Appl Environ Microbiol. 2011 Oct;77(20):7134-41. doi: 10.1128/AEM.05087-11. Epub 2011 Aug 5.
The rapid emergence of antibiotic resistance (AR) is a major public health concern. Recent findings on the prevalence of food-borne antibiotic-resistant (ART) commensal bacteria in ready-to-consume food products suggested that daily food consumption likely serves as a major avenue for dissemination of ART bacteria from the food chain to human hosts. To properly assess the impact of various factors, including the food chain, on AR development in hosts, it is important to determine the baseline of ART bacteria in the human gastrointestinal (GI) tract. We thus examined the gut microbiota of 16 infant subjects, from the newborn stage to 1 year of age, who fed on breast milk and/or infant formula during the early stages of development and had no prior exposure to antibiotics. Predominant bacterial populations resistant to several antibiotics and multiple resistance genes were found in the infant GI tracts within the first week of age. Several ART population transitions were also observed in the absence of antibiotic exposure and dietary changes. Representative AR gene pools including tet(M), ermB, sul2, and bla(TEM) were detected in infant subjects. Enterococcus spp., Staphylococcus spp., Klebsiella spp., Streptococcus spp., and Escherichia coli/Shigella spp. were among the identified AR gene carriers. ART bacteria were not detected in the infant formula and infant foods examined, but small numbers of skin-associated ART bacteria were found in certain breast milk samples. The data suggest that the early development of AR in the human gut microbiota is independent of infants' exposure to antibiotics but is likely impacted by exposure to maternal and environmental microbes during and after delivery and that the ART population is significantly amplified within the host even in the absence of antibiotic selective pressure.

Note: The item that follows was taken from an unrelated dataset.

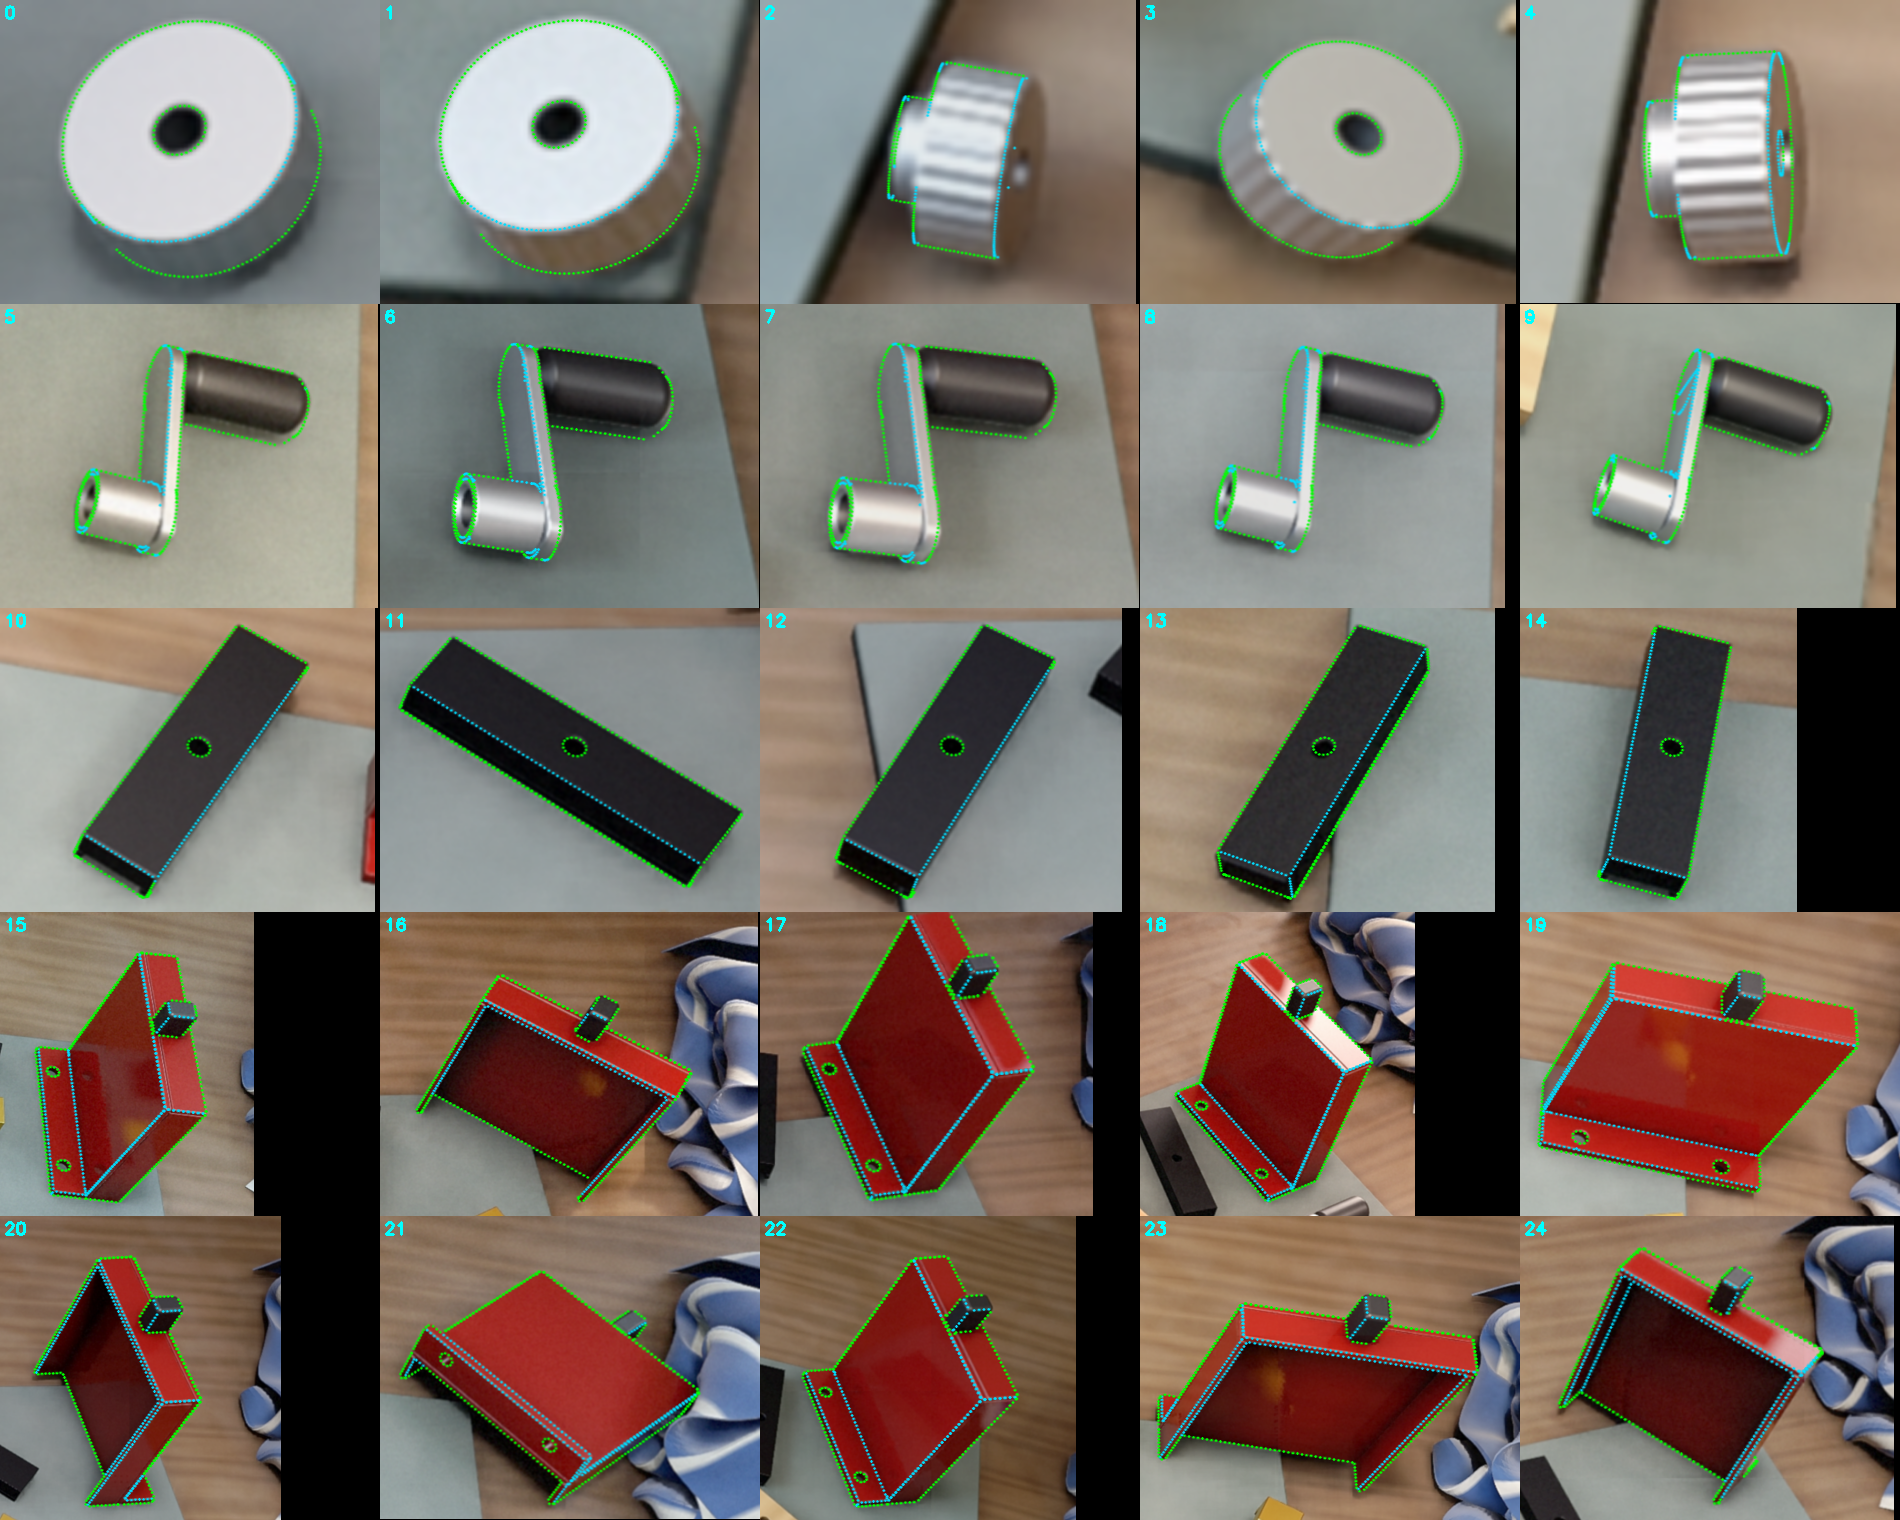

抗生素耐药性(AR)的迅速出现是一个主要的公共卫生关注点。最近关于即食食品中食源性病原体抗生素耐药(ART)共生菌流行率的研究结果表明,日常食物消费可能是 ART 细菌从食物链传播到人类宿主的主要途径。为了正确评估包括食物链在内的各种因素对宿主中 AR 发展的影响,确定人类胃肠道(GI)中 ART 细菌的基线水平很重要。因此,我们检查了 16 名婴儿受试者的肠道微生物群,这些婴儿从新生儿期到 1 岁,在发育的早期阶段母乳喂养和/或婴儿配方奶粉,并且没有接触过抗生素。在 1 岁之前,在婴儿 GI 道中发现了对几种抗生素和多种耐药基因具有抗性的主要细菌种群。在没有抗生素暴露和饮食变化的情况下,也观察到了几种 ART 种群的转变。在婴儿受试者中检测到包括 tet(M)、ermB、sul2 和 bla(TEM) 在内的代表性 AR 基因库。肠球菌属、葡萄球菌属、克雷伯菌属、链球菌属和大肠埃希菌/志贺菌属是鉴定出的 AR 基因携带者。在检查的婴儿配方奶粉和婴儿食品中未检测到 ART 细菌,但在某些母乳样本中发现了少量皮肤相关的 ART 细菌。这些数据表明,人类肠道微生物群中 AR 的早期发展与婴儿接触抗生素无关,但可能受到分娩中和分娩后母体和环境微生物的影响,并且即使没有抗生素选择压力,ART 种群在宿主中也会显著扩增。